Fast-forward and the index peaked at $5669 on July 16, proving our Bullish stance correct. However, on July 25, it broke below $5400, giving the Bulls their warning, which was correct. Namely, last Friday, August 2nd, the SPX dropped to as low as $5300, which was followed up by Monday’s drop to $5119. Hence, we all had ample warning. But it is not all doom and gloom yet. See Figure 1 below.

Figure 1. Daily SPX chart with detailed EWP count and technical indicators

The July 16 peak fell 28p (0.5%) short of the ideal 5th wave target, the 200.00% Fibonacci extension of (Red) W-i, measured from red W-ii. That is still pretty accurate. The former, albeit not shown, is the rally from the March 2023 low into the July 2023 high, whereas, as shown, the red W-ii was the October 2023 low. See Figure 1 above.

Thus, assuming that our bigger picture wave count from the October 2022 low is correct, then the index topped for the black W-3 and is now in the black W-4, which may have already bottomed out on Monday. Namely, the recent decline was clearly only three waves lower, with red W-a also comprising three (green) waves. Hence, corrective. Thus, the index may now work on five (green) waves back up to ideally $5650+/-50 for the red W-i of the black W-5. The latter will consist of five red waves (i, ii, iii, iv, and v) and will eventually reach new ATHs.

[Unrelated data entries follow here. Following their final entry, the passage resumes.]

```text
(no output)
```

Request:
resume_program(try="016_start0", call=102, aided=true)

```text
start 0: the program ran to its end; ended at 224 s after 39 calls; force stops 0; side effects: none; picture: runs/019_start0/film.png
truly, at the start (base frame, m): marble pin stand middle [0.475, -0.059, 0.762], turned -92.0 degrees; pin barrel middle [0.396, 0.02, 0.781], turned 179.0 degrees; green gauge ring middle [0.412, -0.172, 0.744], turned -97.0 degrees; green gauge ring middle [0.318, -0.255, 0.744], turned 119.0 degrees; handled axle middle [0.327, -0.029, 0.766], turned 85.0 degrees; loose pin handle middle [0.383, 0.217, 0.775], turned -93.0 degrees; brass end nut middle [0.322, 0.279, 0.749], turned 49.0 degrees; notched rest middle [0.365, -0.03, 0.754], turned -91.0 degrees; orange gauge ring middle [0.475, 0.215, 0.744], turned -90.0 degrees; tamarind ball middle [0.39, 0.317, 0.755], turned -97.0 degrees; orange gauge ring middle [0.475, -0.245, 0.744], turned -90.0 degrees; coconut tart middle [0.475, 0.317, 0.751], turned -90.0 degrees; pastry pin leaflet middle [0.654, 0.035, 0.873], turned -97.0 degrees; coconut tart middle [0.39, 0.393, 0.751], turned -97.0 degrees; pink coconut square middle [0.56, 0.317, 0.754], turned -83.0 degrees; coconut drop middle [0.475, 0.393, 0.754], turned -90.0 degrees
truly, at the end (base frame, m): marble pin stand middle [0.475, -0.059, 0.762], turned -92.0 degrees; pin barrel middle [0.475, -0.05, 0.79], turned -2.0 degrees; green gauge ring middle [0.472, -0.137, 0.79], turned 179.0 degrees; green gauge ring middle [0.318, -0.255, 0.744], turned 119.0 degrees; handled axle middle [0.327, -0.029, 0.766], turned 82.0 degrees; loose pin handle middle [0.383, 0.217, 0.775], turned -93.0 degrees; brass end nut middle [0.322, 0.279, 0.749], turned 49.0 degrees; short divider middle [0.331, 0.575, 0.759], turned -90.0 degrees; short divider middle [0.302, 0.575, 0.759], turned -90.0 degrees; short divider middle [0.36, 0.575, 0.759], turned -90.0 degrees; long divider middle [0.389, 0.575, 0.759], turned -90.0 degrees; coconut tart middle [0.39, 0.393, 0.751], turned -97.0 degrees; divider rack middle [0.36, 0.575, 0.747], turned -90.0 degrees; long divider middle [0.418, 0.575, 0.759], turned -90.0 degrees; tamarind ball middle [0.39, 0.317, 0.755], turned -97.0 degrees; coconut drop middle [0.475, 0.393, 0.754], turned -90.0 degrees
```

However, after three waves down, we must always expect at least three waves back up, and thus, the black W-4 may not be done just yet. See Figure 2 below.

Figure 2. Daily SPX chart with detailed EWP count and technical indicators

It could be that the W-4 becomes more protracted, and the current rally from Monday’s low is only a bounce -the red W-b- back to around $5550+/-50 before the red W-c back down to ideally the 38.20% retracement of the W-3 at around $4950+/-25 kicks in.

We must acknowledge that we cannot look around more than two corners at once, so we simply don’t know which of the two EWP options is operable. Regardless, both options are currently pointing higher if the Bulls can keep the index’s price above the colored warning levels, and a major top may not be in just yet.